A "marquee" coach was promised but Matt Elliott arrived instead and when he moved on (his departure presented by the club as a resignation when everyone knew it was a sacking), the club was on its fifth coach in two years with Andrew McFadden. Watson said McFadden was the one he'd had his eye on all along. Give us a break.
This all came after one of the most successful regimes — coach Ivan Cleary and director of football John Hart — was farewelled by the club. CEO Wayne Scurrah blamed "inaccurate reporting" and maintained Cleary wanted to leave. Cleary said he never wanted to leave. Club sources said he got an offer from Penrith but the Warriors decided against matching or bettering it.
Current CEO Jim Doyle seems a straight shooter and McFadden has done okay — at least before the wheels fell off this year, sparked by injuries to Shaun Johnson, Ryan Hoffman, Thomas Leuluai, Manu Vatuvei and the shoulder-charge absence of the vital Ben Matulino.
But, as it became clear the Warriors' season had run out of gas, out it came. McFadden talked about the mess he discovered when he arrived and lack of professionalism in some players; reports had him saying some were not up to NRL standard. It's an old ploy or temptation — under pressure, return to inherited mistakes to explain the present. Governments do it all the time — ramping back issues of the day to "when the Labour government was in power".
Warriors fans deserve more; there should be defiance, something more upbeat than the rather weary acceptance we have seen in recent weeks. Hoffman, indisputably a professional, said: "Players are starting to realise what it takes to be a rugby league player. Previously, there have been a few people that have liked the idea of being a professional rugby league player, but not exactly what it takes to actually be one."

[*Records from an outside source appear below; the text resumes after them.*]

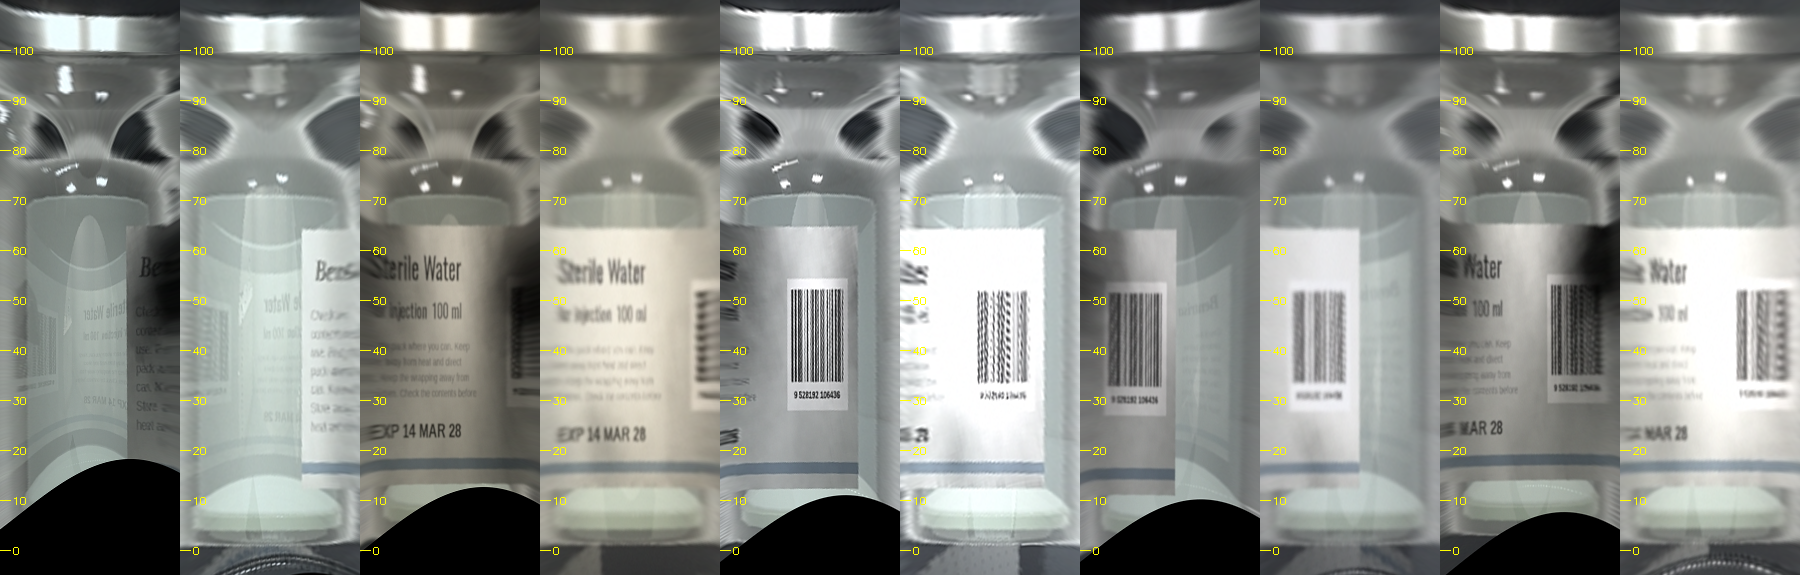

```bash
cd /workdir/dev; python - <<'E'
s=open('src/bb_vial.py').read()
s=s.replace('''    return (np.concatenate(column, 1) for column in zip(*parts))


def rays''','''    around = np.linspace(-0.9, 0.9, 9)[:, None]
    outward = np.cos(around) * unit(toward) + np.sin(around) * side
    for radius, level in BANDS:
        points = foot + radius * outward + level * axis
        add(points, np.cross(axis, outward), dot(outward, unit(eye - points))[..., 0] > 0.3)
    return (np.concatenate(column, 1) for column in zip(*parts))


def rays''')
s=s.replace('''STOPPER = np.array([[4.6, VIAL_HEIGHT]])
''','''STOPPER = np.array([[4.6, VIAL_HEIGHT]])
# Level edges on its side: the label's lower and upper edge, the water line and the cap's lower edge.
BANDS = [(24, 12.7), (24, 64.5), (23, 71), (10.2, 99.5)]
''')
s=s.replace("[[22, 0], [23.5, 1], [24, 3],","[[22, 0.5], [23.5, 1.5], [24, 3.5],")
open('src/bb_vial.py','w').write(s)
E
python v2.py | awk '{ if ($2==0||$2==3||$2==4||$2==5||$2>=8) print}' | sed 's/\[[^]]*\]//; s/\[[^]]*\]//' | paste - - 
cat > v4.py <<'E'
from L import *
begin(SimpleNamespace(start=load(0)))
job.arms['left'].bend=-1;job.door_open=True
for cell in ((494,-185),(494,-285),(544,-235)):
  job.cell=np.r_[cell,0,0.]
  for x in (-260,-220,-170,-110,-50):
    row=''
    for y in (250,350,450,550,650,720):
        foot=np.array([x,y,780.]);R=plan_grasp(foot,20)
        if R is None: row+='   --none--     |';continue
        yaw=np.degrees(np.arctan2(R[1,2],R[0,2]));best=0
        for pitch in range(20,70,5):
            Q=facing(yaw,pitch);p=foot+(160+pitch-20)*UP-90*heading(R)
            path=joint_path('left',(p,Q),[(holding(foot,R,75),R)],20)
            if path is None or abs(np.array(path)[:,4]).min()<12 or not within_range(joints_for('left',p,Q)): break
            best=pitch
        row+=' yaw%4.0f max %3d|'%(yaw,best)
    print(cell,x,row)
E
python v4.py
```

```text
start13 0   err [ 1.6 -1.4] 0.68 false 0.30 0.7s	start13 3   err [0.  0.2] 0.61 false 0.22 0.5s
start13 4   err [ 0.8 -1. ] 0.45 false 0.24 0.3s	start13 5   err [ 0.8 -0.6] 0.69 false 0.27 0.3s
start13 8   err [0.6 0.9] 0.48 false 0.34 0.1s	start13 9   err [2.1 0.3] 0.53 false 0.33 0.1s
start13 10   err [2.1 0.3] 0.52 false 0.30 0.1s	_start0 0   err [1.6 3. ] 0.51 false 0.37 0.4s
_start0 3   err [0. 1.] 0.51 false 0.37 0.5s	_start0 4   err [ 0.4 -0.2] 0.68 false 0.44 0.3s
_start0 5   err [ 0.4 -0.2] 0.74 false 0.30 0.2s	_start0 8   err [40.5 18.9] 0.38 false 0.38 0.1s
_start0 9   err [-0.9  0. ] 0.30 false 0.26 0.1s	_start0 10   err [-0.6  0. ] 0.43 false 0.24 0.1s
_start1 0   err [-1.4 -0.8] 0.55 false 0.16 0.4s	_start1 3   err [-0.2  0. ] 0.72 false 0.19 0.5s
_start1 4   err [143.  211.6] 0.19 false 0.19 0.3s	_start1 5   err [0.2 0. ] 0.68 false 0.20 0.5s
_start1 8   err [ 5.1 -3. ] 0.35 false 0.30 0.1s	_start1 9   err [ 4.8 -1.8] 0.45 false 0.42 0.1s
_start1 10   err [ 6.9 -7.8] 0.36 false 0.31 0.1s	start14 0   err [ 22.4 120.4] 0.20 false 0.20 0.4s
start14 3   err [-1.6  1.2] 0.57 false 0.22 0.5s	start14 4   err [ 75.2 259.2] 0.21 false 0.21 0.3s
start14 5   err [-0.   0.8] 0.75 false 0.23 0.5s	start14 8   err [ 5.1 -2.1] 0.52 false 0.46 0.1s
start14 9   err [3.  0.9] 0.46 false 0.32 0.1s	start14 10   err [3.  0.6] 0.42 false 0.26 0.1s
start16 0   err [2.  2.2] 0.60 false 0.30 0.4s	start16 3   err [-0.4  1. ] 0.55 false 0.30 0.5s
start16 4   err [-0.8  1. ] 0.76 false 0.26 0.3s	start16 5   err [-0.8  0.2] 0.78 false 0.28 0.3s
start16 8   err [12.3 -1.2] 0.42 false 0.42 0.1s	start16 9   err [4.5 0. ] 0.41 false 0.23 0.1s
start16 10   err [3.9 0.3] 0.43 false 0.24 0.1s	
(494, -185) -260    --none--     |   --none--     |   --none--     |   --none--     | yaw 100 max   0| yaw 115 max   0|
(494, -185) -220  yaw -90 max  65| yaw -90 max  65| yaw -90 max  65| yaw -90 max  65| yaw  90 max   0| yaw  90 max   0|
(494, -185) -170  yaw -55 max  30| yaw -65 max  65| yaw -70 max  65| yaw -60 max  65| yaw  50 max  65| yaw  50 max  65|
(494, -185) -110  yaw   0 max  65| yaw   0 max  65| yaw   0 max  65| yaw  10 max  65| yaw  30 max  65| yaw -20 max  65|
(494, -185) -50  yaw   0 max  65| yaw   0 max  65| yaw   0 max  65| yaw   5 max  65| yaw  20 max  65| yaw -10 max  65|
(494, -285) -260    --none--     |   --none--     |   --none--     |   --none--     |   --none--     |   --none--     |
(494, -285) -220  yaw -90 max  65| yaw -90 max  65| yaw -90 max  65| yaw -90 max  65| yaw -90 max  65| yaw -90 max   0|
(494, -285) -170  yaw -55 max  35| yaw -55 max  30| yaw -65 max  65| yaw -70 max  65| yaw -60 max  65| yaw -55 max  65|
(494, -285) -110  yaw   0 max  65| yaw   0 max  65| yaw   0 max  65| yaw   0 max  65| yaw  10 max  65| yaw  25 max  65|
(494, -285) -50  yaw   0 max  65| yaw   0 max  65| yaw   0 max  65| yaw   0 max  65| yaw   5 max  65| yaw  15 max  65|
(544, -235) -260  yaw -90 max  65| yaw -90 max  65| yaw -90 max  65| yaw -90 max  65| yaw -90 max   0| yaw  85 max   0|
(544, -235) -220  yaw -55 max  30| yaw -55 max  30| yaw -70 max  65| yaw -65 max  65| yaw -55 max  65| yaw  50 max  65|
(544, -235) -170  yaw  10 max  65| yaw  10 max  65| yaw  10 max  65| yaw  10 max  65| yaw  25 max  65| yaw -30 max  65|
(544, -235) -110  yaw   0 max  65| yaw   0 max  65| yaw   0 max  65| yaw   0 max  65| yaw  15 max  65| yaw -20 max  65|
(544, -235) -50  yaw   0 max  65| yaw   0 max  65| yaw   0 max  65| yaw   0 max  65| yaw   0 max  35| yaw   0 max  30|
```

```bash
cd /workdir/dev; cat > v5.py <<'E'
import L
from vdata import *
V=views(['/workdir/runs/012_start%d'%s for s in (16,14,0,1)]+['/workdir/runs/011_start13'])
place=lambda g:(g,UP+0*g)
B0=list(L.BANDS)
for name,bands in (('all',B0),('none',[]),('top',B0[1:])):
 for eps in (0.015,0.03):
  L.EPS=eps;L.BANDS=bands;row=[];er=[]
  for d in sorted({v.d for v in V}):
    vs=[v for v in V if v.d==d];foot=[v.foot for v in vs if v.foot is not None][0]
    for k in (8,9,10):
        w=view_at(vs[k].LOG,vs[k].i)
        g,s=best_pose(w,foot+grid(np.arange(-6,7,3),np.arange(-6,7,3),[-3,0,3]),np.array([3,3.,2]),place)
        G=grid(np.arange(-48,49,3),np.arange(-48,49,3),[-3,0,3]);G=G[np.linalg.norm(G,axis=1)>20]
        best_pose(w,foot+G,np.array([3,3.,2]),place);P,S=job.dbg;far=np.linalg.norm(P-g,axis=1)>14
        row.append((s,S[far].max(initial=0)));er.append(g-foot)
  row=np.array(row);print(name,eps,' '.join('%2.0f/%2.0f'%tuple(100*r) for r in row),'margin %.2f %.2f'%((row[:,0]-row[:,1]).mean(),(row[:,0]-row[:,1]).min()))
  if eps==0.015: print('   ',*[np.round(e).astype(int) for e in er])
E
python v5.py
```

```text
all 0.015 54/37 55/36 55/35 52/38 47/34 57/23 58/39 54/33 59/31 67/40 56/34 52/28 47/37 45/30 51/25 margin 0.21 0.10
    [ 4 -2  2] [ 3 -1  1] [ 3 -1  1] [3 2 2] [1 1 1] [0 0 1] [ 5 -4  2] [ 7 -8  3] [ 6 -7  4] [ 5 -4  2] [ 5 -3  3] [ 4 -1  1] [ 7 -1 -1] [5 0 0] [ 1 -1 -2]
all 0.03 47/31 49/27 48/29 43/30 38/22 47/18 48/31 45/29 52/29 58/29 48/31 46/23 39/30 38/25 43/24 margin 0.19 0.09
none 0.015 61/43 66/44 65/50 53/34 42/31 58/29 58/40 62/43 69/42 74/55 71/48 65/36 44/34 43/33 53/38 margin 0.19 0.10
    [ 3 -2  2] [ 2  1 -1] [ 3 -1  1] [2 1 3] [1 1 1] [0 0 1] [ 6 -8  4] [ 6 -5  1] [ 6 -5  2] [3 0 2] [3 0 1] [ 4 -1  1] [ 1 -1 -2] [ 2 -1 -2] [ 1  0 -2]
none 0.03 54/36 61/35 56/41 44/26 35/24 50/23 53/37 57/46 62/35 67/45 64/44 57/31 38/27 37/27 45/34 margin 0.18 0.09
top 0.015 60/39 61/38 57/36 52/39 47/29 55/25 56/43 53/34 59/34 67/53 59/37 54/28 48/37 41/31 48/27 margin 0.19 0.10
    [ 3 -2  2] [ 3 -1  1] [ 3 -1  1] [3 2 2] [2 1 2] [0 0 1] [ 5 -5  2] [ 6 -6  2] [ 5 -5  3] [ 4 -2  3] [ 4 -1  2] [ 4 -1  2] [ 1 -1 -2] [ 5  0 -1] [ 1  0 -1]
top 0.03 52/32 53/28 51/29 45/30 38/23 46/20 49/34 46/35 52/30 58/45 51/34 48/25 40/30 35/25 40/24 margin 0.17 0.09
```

Hoffman says the team culture is getting better. Discipline, punctuality and weight management are among the failings, allegedly — schoolboy stuff which should have been inculcated years ago. Players turning up 10kg overweight is their failure but Warriors fans must despair at times. This has been going on for years and only the Cleary-Hart era has ever looked like delivering the professional consistency required.
Fullback Sam Tomkin's contention the club lacked professionalism came a week earlier — the same Tomkins who is sodding off to Britain after feeling homesick. Somehow, don't think you'll find a chapter on homesickness in the Handbook Of Professional Sport. Tomkins has been a disappointment; he has not adapted well to the NRL and, while it is certain he meant well with his professionalism remarks, the irony of his departure is inescapable.
Ironic, too, the finger is being pointed at some of the younger players because the Warriors, up to now, have cast themselves largely as a development club, the best example of which is Johnson, without whom they look bereft.
I said with some delight, when they beat Melbourne only a few short weeks ago, they seemed to have developed depth. After that came the 24-0 loss to the Roosters. A good team, the Roosters, judgement suspended; then the 32-12 loss to an ailing Manly, the Sharks out-gutsed them 18-14 and then the 36-0 drubbing by an average Dragons team before last weekend's loss to Cleary's Panthers and last night's 19-12.
What is besetting them is a familiar complaint: mental toughness or the lack thereof in a truly tough NRL season. Against the Dragons, the Warriors looked like a side with lost belief; deciding, in their sub-conscious, their season was over as much as Johnson's was. That's not what professionals do; professionals knuckle down when a star is dimmed and make sure the light is shone by someone else or everybody else.